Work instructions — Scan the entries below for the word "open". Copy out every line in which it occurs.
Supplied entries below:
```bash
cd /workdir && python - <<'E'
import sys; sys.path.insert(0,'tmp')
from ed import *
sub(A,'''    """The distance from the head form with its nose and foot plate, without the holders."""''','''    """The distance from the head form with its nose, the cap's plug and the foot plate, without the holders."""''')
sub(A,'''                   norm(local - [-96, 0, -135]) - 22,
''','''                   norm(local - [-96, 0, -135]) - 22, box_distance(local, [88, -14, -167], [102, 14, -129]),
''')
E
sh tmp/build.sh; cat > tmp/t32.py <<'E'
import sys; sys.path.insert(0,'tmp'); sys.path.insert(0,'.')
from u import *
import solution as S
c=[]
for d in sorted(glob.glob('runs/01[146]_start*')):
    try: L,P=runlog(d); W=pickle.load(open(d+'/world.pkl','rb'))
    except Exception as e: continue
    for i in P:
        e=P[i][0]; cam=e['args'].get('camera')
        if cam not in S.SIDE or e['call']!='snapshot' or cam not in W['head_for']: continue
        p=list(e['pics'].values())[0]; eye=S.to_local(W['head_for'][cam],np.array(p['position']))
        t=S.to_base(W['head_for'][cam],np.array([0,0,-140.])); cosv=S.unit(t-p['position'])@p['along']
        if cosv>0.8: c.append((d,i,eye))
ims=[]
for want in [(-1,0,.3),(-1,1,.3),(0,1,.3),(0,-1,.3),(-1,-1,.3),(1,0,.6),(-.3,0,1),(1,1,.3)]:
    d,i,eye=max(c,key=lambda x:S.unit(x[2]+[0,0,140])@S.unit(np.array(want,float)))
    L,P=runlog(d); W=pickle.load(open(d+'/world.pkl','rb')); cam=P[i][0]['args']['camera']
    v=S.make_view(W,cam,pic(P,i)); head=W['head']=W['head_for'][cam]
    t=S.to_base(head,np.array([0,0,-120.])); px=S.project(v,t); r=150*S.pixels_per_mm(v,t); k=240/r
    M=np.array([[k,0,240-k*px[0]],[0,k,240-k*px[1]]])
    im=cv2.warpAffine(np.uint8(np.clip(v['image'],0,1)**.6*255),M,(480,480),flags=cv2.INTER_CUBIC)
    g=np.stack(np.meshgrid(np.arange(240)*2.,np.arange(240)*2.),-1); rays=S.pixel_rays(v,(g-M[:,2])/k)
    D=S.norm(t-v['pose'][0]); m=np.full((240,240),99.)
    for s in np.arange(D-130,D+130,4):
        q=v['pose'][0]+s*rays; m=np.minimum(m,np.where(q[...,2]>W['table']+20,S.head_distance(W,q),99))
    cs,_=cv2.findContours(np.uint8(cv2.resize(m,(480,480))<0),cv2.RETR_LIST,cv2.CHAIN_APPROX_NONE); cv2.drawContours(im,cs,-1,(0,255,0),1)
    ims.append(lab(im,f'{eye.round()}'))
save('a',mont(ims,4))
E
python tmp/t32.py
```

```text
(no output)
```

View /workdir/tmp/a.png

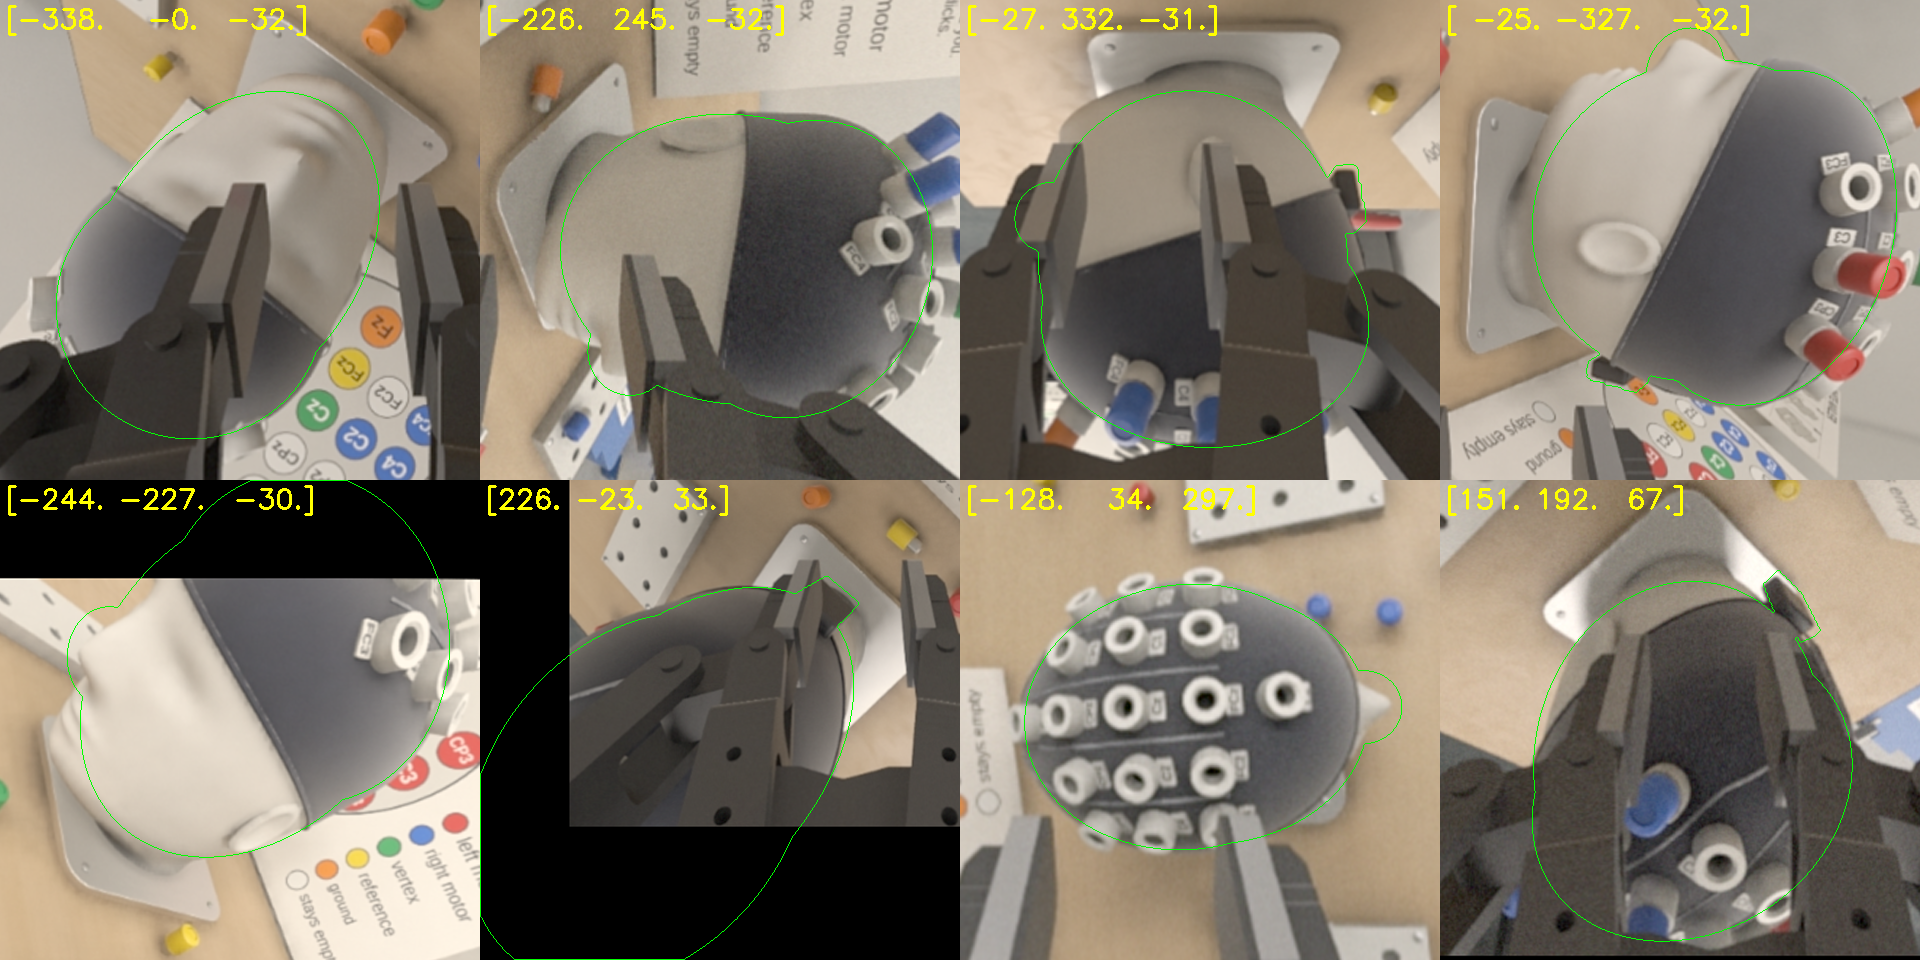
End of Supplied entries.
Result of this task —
    try: L,P=runlog(d); W=pickle.load(open(d+'/world.pkl','rb'))
    L,P=runlog(d); W=pickle.load(open(d+'/world.pkl','rb')); cam=P[i][0]['args']['camera']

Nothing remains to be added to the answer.